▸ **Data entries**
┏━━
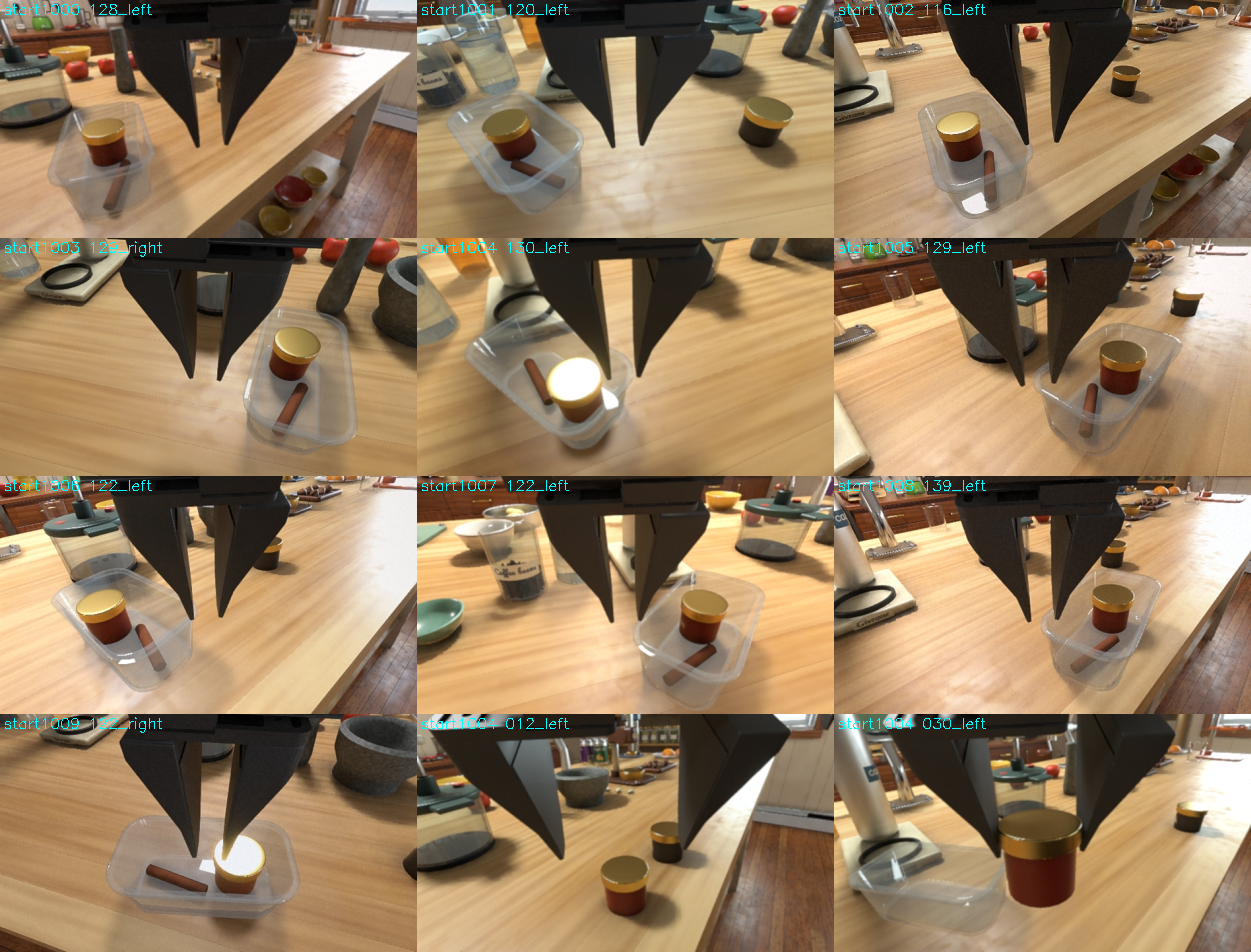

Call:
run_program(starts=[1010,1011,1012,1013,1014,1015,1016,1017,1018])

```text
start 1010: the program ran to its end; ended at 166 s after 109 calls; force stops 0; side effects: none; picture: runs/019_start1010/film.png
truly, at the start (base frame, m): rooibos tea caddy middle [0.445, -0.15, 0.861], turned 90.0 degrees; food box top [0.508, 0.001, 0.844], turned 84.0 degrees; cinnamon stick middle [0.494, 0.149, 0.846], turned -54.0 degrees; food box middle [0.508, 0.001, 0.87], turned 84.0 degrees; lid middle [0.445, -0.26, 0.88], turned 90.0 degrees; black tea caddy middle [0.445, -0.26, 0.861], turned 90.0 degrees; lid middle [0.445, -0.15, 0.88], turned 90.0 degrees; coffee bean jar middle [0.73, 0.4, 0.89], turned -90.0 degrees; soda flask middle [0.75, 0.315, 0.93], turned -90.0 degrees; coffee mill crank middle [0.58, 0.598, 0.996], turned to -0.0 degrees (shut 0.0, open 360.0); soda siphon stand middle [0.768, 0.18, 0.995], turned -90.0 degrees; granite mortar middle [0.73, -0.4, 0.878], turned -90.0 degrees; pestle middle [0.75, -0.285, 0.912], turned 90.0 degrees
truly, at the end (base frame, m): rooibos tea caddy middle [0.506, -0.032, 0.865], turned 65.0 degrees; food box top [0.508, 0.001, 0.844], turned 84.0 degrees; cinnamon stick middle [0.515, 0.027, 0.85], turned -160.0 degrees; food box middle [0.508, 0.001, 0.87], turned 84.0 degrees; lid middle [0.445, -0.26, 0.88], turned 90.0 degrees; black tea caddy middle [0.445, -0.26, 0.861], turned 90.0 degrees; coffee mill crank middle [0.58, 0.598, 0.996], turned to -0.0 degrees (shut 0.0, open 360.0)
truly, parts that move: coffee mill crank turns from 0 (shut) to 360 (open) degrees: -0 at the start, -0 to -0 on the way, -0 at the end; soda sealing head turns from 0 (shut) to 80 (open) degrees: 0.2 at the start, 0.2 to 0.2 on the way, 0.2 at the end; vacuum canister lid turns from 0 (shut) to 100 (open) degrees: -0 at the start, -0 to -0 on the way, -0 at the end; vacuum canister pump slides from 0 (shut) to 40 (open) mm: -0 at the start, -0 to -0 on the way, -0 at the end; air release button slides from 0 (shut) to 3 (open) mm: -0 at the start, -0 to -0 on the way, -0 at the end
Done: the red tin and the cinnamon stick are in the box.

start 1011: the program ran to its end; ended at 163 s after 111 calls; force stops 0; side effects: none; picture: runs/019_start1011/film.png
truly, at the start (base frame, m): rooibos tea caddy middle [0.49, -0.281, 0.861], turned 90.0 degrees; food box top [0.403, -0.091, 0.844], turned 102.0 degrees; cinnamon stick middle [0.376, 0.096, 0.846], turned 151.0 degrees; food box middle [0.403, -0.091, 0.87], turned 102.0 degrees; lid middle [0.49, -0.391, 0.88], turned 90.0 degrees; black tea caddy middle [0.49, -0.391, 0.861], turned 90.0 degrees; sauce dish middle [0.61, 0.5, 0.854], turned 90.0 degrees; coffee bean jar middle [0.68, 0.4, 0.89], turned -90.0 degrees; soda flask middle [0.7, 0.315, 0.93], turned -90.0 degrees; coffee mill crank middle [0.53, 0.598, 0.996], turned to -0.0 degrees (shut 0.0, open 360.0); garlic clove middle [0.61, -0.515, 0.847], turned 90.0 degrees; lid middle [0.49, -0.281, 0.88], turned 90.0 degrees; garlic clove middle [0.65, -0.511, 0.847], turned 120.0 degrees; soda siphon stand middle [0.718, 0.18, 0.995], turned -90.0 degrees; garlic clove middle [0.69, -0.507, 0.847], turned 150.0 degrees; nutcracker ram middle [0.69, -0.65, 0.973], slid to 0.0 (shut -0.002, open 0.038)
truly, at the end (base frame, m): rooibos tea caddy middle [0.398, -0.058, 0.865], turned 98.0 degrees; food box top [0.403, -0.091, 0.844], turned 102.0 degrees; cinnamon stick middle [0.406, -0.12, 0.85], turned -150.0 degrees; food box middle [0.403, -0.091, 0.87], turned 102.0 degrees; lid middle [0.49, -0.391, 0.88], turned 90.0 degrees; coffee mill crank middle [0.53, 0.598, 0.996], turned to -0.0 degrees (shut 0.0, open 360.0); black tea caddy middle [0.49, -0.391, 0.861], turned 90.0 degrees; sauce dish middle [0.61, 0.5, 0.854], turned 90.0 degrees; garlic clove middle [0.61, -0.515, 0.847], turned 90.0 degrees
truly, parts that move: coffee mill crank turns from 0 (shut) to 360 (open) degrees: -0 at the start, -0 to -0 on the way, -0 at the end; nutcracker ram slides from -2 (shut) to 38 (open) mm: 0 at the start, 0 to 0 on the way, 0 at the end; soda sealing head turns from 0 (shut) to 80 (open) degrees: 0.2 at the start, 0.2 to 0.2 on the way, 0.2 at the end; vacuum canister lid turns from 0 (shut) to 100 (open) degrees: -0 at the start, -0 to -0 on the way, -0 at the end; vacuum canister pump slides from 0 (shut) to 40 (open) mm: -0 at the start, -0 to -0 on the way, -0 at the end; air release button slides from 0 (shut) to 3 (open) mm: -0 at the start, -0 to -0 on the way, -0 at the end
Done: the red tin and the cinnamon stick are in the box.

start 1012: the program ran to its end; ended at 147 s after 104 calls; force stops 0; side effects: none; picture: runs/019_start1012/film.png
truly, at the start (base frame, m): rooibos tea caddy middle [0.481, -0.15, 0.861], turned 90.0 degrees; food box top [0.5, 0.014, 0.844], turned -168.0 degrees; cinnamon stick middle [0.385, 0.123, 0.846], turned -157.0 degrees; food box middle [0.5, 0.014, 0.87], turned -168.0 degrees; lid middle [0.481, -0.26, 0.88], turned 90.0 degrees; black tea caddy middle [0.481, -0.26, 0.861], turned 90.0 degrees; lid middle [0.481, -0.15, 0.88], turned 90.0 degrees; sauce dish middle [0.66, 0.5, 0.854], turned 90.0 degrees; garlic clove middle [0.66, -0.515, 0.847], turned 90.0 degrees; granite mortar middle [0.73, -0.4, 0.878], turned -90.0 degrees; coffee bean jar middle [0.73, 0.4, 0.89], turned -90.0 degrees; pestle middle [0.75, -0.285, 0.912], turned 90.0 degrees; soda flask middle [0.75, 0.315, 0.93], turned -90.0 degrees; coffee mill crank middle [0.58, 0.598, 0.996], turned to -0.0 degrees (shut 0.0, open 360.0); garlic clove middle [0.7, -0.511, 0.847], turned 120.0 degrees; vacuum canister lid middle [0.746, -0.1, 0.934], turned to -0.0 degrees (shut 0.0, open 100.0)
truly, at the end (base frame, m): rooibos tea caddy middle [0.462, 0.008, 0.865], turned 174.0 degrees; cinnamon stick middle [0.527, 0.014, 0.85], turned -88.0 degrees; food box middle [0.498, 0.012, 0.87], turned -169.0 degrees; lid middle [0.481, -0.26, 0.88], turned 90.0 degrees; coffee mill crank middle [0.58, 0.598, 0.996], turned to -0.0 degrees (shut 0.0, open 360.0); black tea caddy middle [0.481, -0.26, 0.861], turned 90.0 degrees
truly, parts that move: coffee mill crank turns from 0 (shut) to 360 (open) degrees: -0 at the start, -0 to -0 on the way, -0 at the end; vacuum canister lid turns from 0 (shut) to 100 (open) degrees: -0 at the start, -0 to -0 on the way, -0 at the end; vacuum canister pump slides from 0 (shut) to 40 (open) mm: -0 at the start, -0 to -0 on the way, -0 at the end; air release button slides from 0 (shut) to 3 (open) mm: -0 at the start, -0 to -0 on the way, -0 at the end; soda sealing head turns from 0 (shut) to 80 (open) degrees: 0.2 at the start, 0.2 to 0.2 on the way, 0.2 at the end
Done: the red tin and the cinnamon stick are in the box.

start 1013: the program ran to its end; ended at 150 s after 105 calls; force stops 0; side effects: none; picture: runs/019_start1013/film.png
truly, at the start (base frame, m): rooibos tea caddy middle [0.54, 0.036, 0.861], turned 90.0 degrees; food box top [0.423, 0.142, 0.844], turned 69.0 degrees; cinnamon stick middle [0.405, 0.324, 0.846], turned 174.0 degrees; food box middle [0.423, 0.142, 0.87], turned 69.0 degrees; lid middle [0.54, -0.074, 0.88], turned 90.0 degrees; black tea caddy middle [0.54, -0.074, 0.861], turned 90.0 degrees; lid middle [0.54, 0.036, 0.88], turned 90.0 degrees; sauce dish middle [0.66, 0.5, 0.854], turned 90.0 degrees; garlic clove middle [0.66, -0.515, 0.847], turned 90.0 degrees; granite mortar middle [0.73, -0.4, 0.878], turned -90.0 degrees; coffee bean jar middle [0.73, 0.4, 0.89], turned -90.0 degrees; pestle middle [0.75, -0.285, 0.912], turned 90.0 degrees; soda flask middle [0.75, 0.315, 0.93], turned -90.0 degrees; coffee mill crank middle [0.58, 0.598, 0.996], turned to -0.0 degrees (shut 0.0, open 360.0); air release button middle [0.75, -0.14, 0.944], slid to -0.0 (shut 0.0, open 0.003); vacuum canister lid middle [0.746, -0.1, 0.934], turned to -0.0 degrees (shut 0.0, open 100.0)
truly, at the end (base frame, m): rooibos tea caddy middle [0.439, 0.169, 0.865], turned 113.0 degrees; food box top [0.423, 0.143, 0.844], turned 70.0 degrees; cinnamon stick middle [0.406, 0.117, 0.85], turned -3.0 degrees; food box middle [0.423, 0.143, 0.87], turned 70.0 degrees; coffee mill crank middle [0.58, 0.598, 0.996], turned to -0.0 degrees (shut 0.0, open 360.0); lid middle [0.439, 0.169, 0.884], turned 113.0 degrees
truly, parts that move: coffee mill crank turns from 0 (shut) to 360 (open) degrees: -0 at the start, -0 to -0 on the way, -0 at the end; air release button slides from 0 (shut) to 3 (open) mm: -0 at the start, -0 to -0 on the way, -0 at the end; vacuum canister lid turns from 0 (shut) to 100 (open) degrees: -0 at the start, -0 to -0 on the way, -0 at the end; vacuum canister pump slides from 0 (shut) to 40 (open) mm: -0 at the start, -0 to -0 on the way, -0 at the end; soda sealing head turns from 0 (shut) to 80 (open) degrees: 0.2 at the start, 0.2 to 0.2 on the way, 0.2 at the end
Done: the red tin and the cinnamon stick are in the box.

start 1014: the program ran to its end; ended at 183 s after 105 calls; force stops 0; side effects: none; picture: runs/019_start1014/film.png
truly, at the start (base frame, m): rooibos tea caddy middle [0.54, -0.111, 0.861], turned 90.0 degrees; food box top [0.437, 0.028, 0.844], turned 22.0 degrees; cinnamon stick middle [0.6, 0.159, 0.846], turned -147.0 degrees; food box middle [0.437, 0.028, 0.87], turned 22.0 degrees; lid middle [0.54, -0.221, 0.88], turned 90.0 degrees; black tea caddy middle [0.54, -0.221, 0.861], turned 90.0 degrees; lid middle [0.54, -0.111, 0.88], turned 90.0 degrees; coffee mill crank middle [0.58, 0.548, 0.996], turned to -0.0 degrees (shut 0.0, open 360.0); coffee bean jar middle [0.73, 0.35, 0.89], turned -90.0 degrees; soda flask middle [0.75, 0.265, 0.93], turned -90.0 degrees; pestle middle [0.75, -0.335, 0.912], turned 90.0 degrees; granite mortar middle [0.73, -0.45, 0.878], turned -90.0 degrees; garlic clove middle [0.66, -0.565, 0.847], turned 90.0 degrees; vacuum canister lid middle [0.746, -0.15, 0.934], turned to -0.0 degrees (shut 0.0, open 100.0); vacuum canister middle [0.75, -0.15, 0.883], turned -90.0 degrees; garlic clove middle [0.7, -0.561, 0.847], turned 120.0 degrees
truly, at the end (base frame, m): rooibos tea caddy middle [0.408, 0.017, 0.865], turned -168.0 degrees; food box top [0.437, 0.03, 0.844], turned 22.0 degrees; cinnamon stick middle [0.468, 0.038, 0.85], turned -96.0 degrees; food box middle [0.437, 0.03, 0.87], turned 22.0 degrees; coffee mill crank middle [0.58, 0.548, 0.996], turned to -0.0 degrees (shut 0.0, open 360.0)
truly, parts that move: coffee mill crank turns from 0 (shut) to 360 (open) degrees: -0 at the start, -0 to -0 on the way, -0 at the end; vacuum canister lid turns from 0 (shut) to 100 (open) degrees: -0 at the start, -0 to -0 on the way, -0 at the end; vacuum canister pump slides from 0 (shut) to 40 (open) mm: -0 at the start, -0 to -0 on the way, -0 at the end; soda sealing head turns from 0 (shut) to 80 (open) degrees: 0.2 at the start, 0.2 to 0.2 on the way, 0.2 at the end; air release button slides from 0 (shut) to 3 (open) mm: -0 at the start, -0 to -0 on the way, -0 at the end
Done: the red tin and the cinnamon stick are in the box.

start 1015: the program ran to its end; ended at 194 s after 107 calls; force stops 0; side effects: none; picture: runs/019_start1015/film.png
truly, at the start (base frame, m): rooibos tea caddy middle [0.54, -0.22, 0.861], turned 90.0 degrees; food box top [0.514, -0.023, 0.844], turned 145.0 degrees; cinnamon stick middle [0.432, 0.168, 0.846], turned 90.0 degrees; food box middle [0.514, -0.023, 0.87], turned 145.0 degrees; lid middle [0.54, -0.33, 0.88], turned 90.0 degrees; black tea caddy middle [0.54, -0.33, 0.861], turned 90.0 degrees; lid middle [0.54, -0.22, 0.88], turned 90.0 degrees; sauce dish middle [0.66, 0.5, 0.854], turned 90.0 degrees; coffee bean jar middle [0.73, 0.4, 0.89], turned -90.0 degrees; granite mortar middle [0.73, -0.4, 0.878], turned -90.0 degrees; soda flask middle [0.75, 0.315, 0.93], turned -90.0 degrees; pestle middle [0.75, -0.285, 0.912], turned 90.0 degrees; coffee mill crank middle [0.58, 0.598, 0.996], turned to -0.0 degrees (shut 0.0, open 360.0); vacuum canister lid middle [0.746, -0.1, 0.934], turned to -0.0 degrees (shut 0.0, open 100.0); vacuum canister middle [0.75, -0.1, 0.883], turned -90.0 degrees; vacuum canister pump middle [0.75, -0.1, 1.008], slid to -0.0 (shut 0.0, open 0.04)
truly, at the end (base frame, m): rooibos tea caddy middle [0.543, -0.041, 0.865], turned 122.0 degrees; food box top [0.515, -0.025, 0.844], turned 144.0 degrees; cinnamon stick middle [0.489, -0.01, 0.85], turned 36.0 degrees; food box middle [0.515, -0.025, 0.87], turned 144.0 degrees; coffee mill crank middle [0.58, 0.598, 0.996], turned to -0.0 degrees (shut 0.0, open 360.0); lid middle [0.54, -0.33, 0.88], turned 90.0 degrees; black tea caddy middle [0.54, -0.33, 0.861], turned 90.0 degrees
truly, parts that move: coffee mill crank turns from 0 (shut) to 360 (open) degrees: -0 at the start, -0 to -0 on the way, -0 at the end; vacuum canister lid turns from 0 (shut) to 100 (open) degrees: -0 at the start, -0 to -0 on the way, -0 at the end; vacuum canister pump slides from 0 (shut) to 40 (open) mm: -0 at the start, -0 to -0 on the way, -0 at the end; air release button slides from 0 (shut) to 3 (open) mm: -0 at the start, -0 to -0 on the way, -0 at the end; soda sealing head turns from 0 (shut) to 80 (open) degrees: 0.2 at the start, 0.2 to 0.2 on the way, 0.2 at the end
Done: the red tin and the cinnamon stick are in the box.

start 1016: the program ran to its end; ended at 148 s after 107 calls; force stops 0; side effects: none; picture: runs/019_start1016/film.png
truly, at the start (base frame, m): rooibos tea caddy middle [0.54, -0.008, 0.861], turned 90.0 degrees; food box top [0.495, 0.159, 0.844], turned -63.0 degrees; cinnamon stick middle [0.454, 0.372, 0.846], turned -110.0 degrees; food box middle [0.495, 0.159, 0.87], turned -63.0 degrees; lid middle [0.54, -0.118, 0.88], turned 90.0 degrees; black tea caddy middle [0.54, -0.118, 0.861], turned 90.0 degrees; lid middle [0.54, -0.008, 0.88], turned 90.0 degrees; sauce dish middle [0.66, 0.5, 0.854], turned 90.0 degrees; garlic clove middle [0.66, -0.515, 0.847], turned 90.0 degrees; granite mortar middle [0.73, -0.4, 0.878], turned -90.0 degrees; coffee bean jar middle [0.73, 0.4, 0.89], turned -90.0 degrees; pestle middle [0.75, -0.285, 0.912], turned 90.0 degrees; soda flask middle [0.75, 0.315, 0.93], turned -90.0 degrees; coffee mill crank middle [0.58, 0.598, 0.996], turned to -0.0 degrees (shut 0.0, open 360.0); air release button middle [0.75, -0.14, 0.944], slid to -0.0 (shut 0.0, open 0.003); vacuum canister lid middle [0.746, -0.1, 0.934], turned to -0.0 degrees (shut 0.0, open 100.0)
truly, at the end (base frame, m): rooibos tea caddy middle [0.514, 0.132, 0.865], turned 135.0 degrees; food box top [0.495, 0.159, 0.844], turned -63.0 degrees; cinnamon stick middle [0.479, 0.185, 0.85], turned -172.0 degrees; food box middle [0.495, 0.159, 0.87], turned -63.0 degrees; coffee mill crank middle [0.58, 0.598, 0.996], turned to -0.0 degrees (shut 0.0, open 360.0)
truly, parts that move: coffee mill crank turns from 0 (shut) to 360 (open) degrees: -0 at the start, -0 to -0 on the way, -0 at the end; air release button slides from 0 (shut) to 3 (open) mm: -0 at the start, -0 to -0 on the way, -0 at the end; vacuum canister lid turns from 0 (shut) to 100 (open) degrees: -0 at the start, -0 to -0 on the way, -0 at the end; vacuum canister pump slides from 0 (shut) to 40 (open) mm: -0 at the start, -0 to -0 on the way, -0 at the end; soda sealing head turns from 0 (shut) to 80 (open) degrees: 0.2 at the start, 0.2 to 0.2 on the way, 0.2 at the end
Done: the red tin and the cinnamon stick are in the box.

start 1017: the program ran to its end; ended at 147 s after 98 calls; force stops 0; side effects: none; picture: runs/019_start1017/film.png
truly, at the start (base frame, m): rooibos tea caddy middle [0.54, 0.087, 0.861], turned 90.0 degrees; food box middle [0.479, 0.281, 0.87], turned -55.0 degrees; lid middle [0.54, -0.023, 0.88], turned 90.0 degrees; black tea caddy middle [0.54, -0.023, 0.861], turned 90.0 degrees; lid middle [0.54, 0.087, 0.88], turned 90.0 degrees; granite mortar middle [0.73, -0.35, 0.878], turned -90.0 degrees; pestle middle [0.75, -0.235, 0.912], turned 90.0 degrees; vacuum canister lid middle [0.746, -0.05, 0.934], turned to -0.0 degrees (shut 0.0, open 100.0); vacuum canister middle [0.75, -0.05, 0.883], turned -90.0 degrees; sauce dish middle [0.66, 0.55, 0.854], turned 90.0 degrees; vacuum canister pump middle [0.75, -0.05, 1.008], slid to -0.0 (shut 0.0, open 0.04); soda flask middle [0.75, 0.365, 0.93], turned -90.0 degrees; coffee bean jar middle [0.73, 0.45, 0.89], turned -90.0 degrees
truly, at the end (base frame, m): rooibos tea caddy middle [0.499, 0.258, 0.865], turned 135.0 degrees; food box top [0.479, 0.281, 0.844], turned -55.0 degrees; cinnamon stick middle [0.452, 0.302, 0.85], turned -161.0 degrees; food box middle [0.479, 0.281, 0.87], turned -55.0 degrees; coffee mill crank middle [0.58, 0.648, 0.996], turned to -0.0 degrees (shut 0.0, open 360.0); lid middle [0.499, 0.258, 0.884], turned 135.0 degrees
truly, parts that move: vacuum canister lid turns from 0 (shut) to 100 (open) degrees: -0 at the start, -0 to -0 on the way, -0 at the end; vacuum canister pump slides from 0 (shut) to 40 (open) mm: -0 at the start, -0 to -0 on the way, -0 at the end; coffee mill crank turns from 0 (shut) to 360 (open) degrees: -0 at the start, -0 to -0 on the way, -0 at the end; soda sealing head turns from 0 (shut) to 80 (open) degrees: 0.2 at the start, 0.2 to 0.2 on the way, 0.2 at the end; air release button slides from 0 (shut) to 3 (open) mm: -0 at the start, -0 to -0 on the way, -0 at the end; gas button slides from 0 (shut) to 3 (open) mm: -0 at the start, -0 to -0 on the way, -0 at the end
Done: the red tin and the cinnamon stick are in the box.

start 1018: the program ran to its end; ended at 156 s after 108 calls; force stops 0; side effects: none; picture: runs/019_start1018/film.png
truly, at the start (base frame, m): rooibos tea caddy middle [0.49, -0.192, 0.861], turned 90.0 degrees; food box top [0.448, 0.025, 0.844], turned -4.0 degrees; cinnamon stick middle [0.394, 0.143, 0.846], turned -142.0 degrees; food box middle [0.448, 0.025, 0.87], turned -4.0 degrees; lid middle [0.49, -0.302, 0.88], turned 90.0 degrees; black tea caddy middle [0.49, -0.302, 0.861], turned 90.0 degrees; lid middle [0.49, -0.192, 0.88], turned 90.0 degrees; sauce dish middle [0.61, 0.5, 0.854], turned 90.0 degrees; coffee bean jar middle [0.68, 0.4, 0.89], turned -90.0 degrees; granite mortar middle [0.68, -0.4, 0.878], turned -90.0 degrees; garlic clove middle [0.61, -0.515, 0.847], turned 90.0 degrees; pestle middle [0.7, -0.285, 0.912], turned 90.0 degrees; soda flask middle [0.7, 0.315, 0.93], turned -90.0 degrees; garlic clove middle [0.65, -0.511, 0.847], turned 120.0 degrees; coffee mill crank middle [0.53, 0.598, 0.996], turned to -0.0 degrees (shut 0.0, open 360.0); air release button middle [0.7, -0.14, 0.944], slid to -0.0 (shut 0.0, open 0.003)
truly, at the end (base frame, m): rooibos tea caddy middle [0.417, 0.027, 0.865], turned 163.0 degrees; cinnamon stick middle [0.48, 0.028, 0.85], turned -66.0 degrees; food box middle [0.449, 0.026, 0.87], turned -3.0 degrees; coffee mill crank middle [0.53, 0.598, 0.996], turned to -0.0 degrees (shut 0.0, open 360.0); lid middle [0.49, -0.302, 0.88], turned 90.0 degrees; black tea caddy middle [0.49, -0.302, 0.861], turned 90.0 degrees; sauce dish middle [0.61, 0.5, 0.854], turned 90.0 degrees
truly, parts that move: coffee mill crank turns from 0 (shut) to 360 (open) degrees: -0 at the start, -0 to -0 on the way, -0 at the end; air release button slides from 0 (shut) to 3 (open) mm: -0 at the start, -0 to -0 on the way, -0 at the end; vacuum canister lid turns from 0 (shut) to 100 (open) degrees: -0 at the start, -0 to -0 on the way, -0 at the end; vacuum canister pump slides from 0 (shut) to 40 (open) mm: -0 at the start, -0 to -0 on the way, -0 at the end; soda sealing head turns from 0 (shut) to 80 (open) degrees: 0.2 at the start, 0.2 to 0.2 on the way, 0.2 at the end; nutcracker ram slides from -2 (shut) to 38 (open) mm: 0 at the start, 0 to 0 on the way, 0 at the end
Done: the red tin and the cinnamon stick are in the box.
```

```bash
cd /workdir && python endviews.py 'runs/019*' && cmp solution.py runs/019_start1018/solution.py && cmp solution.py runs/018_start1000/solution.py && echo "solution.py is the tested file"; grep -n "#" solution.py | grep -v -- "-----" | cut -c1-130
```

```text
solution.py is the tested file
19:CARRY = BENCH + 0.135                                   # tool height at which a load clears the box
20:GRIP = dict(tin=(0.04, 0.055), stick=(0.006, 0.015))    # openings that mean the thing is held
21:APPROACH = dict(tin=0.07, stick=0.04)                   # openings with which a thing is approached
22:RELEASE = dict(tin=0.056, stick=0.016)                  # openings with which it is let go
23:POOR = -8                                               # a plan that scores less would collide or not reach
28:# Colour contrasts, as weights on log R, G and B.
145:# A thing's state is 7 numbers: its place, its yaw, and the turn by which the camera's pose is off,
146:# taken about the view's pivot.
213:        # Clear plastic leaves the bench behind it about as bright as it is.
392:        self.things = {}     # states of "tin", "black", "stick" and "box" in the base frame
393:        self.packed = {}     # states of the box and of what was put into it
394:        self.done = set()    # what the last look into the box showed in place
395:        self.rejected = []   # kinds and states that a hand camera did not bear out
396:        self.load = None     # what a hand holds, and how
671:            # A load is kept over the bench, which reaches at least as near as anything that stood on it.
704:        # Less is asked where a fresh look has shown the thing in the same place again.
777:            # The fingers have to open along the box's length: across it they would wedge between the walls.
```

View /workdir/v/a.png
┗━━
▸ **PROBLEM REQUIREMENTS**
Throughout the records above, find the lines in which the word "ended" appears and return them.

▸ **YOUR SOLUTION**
start 1010: the program ran to its end; ended at 166 s after 109 calls; force stops 0; side effects: none; picture: runs/019_start1010/film.png
start 1011: the program ran to its end; ended at 163 s after 111 calls; force stops 0; side effects: none; picture: runs/019_start1011/film.png
start 1012: the program ran to its end; ended at 147 s after 104 calls; force stops 0; side effects: none; picture: runs/019_start1012/film.png
start 1013: the program ran to its end; ended at 150 s after 105 calls; force stops 0; side effects: none; picture: runs/019_start1013/film.png
start 1014: the program ran to its end; ended at 183 s after 105 calls; force stops 0; side effects: none; picture: runs/019_start1014/film.png
start 1015: the program ran to its end; ended at 194 s after 107 calls; force stops 0; side effects: none; picture: runs/019_start1015/film.png
start 1016: the program ran to its end; ended at 148 s after 107 calls; force stops 0; side effects: none; picture: runs/019_start1016/film.png
start 1017: the program ran to its end; ended at 147 s after 98 calls; force stops 0; side effects: none; picture: runs/019_start1017/film.png
start 1018: the program ran to its end; ended at 156 s after 108 calls; force stops 0; side effects: none; picture: runs/019_start1018/film.png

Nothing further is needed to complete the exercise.